The business launched roughly 18 months ago out of Alphabet’s Sidewalk Labs, an urban innovation incubator known for projects like mobility data startup Coord, which itself raised a $5 million round in October.
“We’re a tech-enabled services company focused on caring for a population that has been traditionally overlooked by the innovation community and generally underserved across healthcare,” co-founder and chief executive officer Iyah Romm told TechCrunch. “We believe we can fundamentally redefine the way that health services are built across the country for low-income populations. These are populations that have never been prioritized.”

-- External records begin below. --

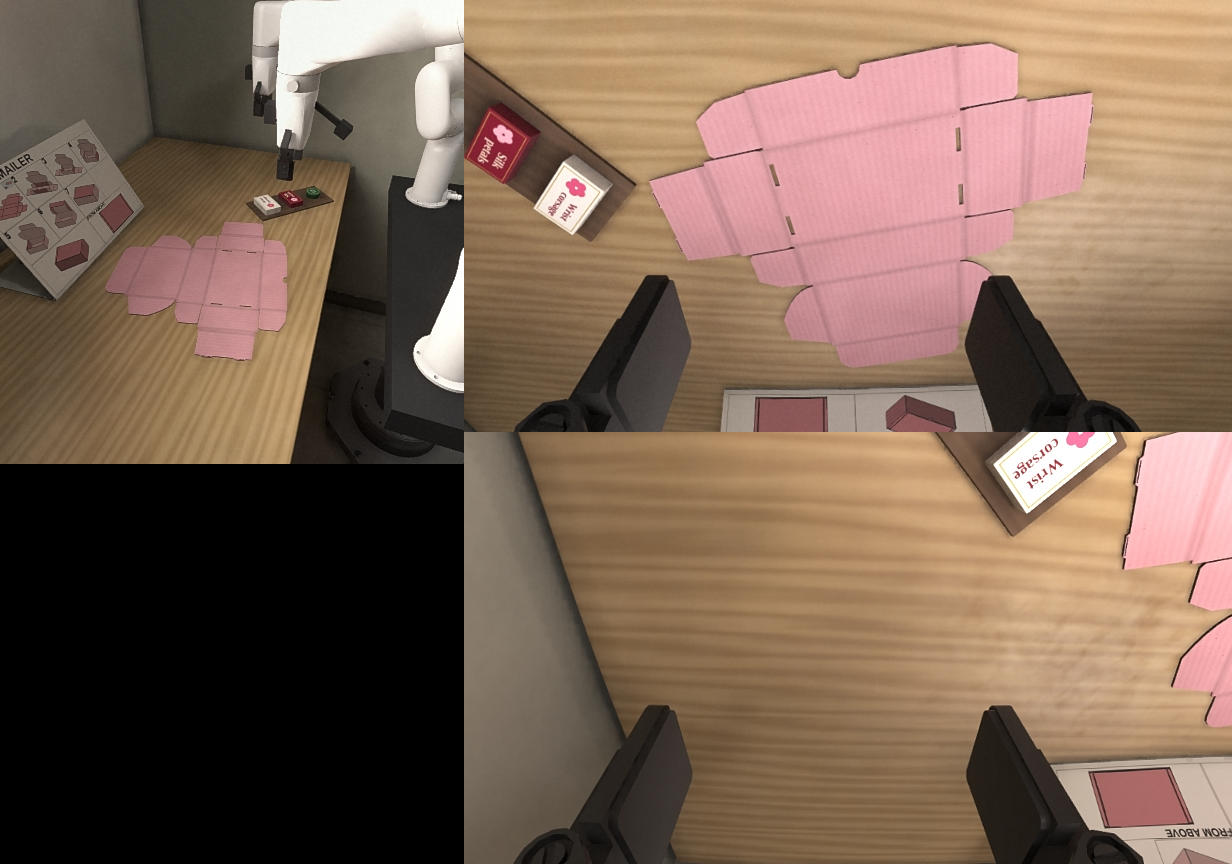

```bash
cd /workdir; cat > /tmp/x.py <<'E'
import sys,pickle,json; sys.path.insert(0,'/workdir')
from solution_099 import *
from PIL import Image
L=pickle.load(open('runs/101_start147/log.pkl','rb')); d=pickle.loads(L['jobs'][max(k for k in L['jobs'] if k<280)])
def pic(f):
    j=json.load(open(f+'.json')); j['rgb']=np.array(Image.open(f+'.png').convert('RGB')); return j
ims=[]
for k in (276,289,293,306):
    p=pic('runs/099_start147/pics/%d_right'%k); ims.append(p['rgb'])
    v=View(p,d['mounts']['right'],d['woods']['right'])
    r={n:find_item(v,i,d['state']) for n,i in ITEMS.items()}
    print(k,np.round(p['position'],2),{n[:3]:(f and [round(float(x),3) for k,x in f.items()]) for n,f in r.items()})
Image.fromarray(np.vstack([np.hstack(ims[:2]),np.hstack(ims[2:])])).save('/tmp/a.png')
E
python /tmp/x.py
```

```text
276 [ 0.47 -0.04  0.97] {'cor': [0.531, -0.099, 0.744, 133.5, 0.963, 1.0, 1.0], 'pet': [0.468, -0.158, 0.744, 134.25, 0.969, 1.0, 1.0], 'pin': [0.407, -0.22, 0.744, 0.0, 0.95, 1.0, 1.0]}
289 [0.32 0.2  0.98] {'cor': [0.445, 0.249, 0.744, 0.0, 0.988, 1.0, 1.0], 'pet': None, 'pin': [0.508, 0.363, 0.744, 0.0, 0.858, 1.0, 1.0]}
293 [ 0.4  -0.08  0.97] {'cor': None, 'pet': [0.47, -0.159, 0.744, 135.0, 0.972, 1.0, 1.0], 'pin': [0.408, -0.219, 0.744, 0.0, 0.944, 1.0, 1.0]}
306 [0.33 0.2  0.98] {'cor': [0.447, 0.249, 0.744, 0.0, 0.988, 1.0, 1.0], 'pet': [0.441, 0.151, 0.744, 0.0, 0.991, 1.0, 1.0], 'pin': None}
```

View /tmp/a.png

Romm has spent his entire career in the public health sector. Prior to joining Sidewalk Labs as an entrepreneur-in-residence in 2017, he spent one year as the chief transformation officer of the Commonwealth Care Alliance, a nonprofit medical care delivery organization.
Cityblock provides personalized medical and behavioral health and social services across a growing number of clinics on the East Coast. The company will use the investment to open additional clinics and continue the development of its core platform, Commons. The care delivery platform helps care workers collaborate and stay up to date on patients, with real-time hospital admission alerts to tools for tracking treatment progress.
Cityblock opened its first clinic, or “neighborhood hub,” in Brooklyn, New York after forging a partnership with EmblemHealth, a New York neighborhood health insurance business. They’ve since expanded to Connecticut via a partnership with ConnectiCare, a Connecticut insurance provider. Cityblock will open clinics in North Carolina later this year. Cityblock’s services come at no additional costs to members covered by partner insurance businesses.
The startup’s hope is to get these low-income demographics regular access to more affordable care. Preventative care, after all, is a whole lot cheaper than emergency room visits.
“People end up going to the ER when problems are really bad, for conditions that can be managed,” Redpoint partner and newly appointed Cityblock board member Elliot Geidt told TechCrunch. “There are 75 million people on Medicaid alone and a good portion of these people are living in the inner cities. It’s a problem that has a scope larger than most things that we see in the venture community. The big problem with this population is the existing healthcare system doesn’t work for them, it falls short on so many levels.”
New investors 8VC, Echo Health Ventures and StartUp Health also participated in the latest round, as did existing investors including Sidewalk Labs, Thrive Capital, Maverick Ventures, Town Hall Ventures and EmblemHealth.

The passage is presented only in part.